April 12. Dakar—the town is much less “African” than I’d expected. Instead of dazzling white buildings, palms, grass huts, there were shabby streets of nondescript yellow houses—few sidewalk cafés or planted boulevards; little of the charm of, say, Saigon. But the Senegalese make up for everythin
g. They have a kind of nonhuman, birdlike beauty. Mostly very tall, with the long legs of herons, and very dark, almost blue-black. They wear long flapping robes, and sometimes turbans of dark heavy material. Some have long horizontal nostrils like Donald Duck; they hold their heads back and look at you along their noses with eyes three quarters closed. The salesmen (and nearly everyone has something for sale; crocodile bags and billfolds, chiefly) seem more sleepy than sly. Wearily they ask huge prices and accept half almost without argument. Toward evening, they grow somewhat impatient: “Give me five hundred francs. Come on. I have to go home.” The women are amazing. Even taller than the men, wonderfully elegant, in loose white garments with many bangles and all kinds of gaudy bows and scarves, they look like female impersonators who have put on everything they could find in their mothers’ bedrooms, including the sheets and the curtains. They billow slowly along, veiling and unveiling their faces, tying and untying the scarves around their solid cakes of black hair, with coy graceful movements. They are very shy of being photographed. Caskey could get no decent pictures.

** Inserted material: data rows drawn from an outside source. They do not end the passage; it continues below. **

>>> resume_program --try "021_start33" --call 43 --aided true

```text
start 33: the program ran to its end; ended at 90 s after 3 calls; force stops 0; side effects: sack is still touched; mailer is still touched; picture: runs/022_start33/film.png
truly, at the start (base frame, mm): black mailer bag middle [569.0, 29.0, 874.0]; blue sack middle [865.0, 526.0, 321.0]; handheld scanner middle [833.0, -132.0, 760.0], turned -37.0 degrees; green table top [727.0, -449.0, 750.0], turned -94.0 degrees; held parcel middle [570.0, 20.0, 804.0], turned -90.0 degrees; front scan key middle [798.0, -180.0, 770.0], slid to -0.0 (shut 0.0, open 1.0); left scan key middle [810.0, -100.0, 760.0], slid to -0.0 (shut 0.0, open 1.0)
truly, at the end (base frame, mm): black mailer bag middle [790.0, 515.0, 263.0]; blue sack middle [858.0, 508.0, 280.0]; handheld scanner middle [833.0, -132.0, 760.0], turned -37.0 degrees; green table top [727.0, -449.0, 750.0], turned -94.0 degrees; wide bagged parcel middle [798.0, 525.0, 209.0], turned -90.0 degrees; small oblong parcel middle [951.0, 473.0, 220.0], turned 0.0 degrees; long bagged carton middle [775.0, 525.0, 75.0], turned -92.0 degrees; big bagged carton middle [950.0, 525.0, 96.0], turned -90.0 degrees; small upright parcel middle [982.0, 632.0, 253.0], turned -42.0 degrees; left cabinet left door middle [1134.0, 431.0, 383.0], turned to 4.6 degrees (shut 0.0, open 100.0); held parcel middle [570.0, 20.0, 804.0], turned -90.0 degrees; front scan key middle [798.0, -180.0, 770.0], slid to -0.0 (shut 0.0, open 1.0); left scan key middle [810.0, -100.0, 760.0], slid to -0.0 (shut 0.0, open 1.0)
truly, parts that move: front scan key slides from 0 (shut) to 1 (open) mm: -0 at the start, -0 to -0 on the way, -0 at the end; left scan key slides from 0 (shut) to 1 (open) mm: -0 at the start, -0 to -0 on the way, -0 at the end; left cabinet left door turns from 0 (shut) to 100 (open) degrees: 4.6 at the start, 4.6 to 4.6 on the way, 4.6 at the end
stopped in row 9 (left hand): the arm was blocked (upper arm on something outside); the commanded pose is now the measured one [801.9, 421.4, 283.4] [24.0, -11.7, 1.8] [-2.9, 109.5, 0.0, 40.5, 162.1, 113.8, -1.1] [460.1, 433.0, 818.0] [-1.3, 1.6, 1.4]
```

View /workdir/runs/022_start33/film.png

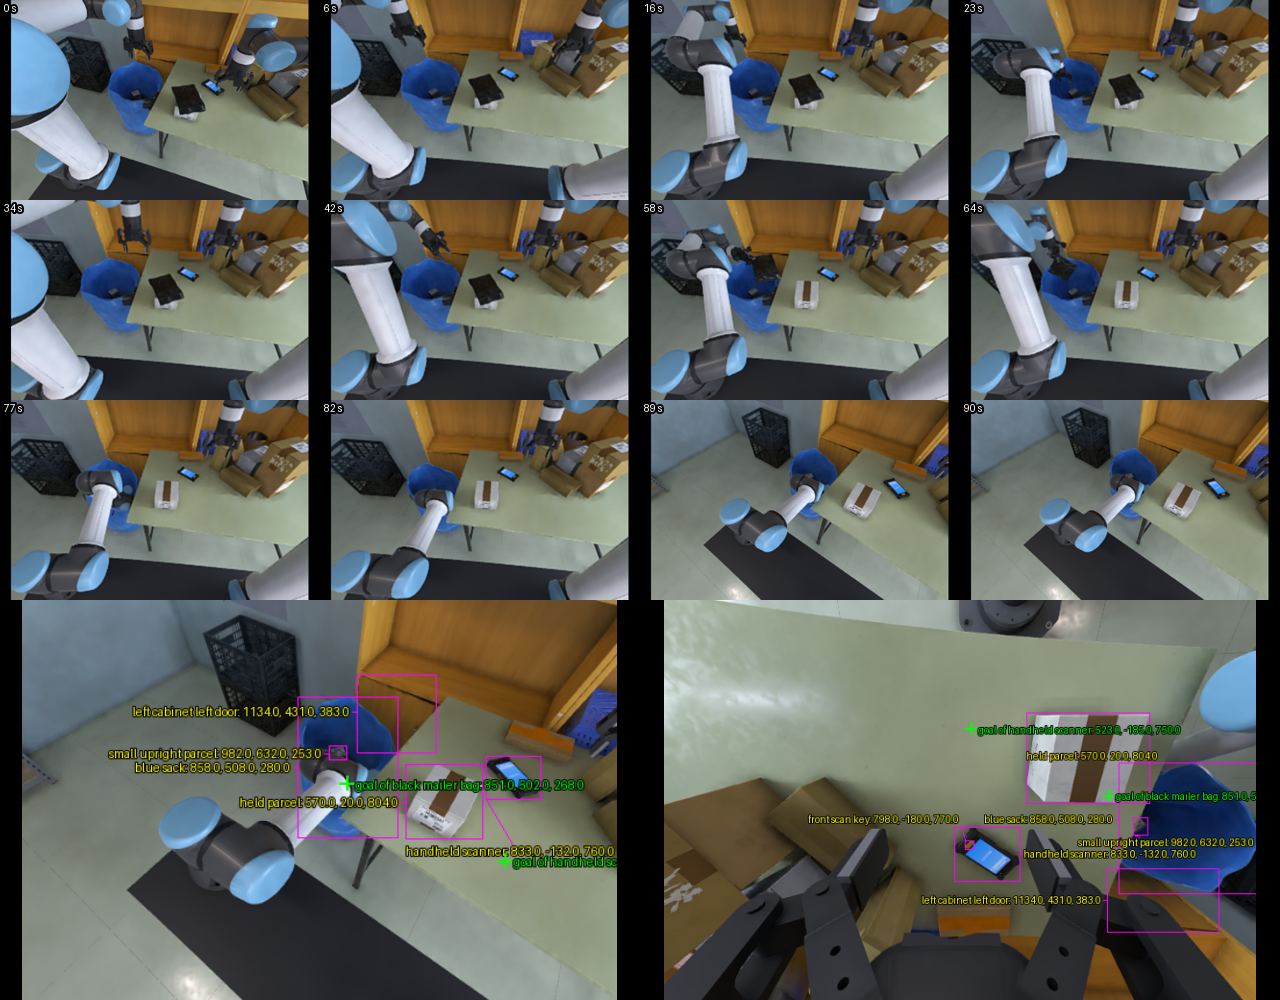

Meanwhile, of course, there are the French. Some are muscular and handsome, but all—fat or thin, old or young—wear very short shorts. Among these tall swaying dreamy bird-people, they seem almost indecently physical, hairy and solid.
April 13. The boat is now very crowded. The fumoir is crammed with people. We are no longer allowed to use our little dining room to work in. There are two services for meals. Quite a lot of French soldiers on board. The weather is already much colder.